Stover contends that his probation violation was "technical" and not serious. However, the district court did not abuse its discretion by determining otherwise. As the district court observed, Stover's failure to maintain contact with probation frustrated the entire purpose of probation. And caselaw recognizes that a probationer's complete lack of compliance with supervision can be a serious violation warranting revocation. See State v. Rottelo, 798 N.W.2d 92, 95 (Minn.App. 2011), rev. denied (Minn. July 19, 2011) (affirming probation revocation for a single failure to remain in contact because the defendant could not demonstrate compliance).
Stover suggests that the district court abused its discretion by failing to properly account for the mitigating factors Stover offered during the revocation hearing: his homelessness, addictions, and lack of phone access. But the record belies this argument. The district court expressly considered and rejected Stover's contention at the revocation hearing that his "indigency" made his failure to maintain contact with probation a "technical" violation.
Finally, Stover argues that the district court abused its discretion in finding that the seriousness of the violation warranted revocation because Stover's probation agent recommended continued probation rather than a prison sentence.
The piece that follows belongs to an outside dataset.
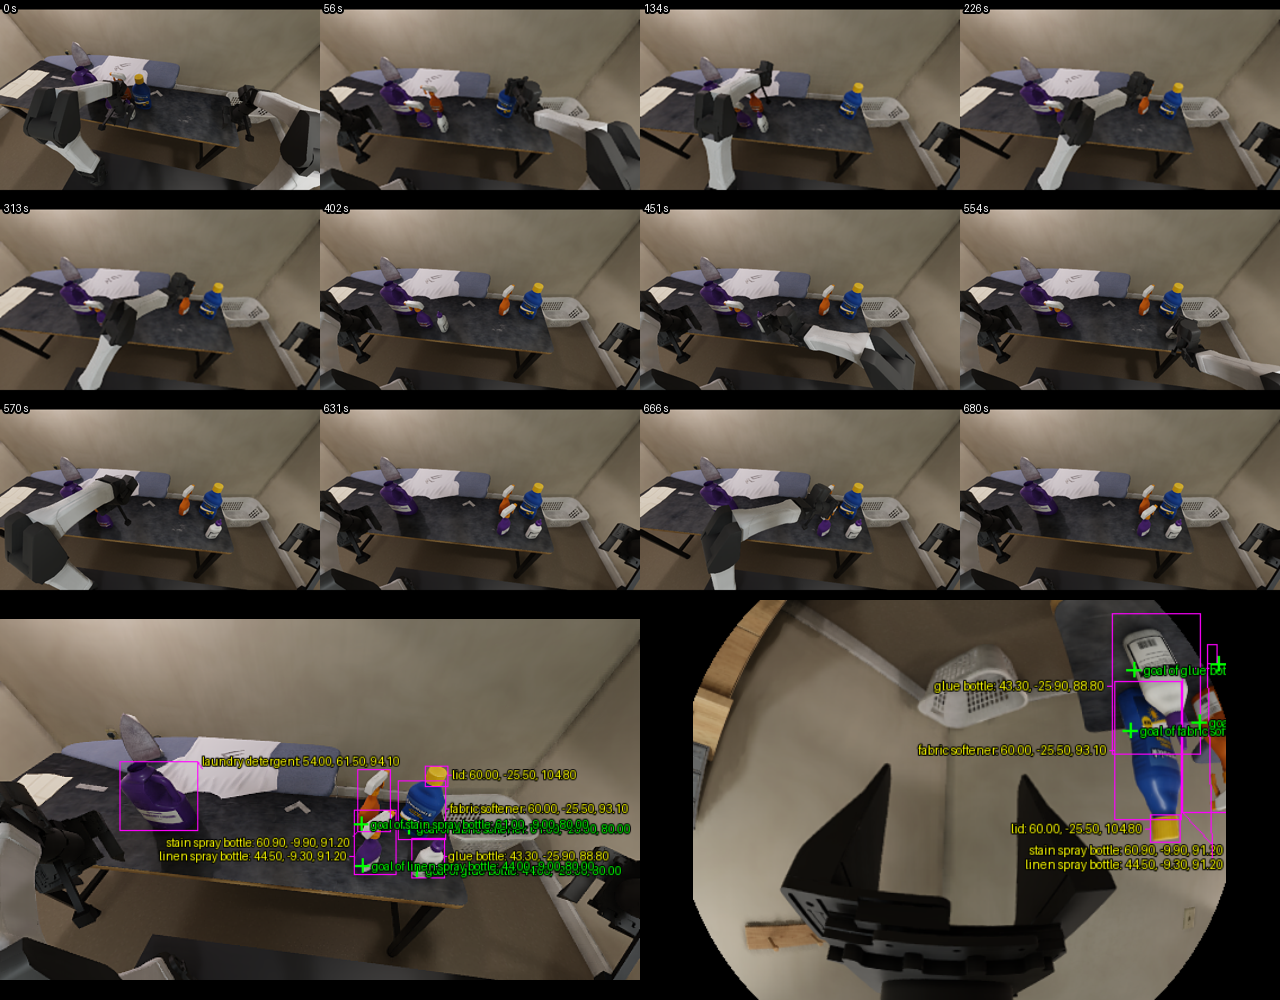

But "[t]he district court is not required to adopt a recommendation of the probation department when determining whether to revoke probation and order imprisonment." State v. Fortner, 989 N.W.2d 368, 375 (Minn.App. 2023). The district court was within its discretion to reject the probation agent's recommendation.
Given the latitude that a district court has in addressing probation violations and the district court's detailed and supported findings here, we are not persuaded that the district court erred in revoking Stover's probation. Because the district court was within its discretion to revoke Stover's probation and execute the 41-month prison sentence, we affirm.
Affirmed.
[*] Retired judge of the Minnesota Court of Appeals, serving by appointment pursuant to Minn. Const. art. VI, § 10.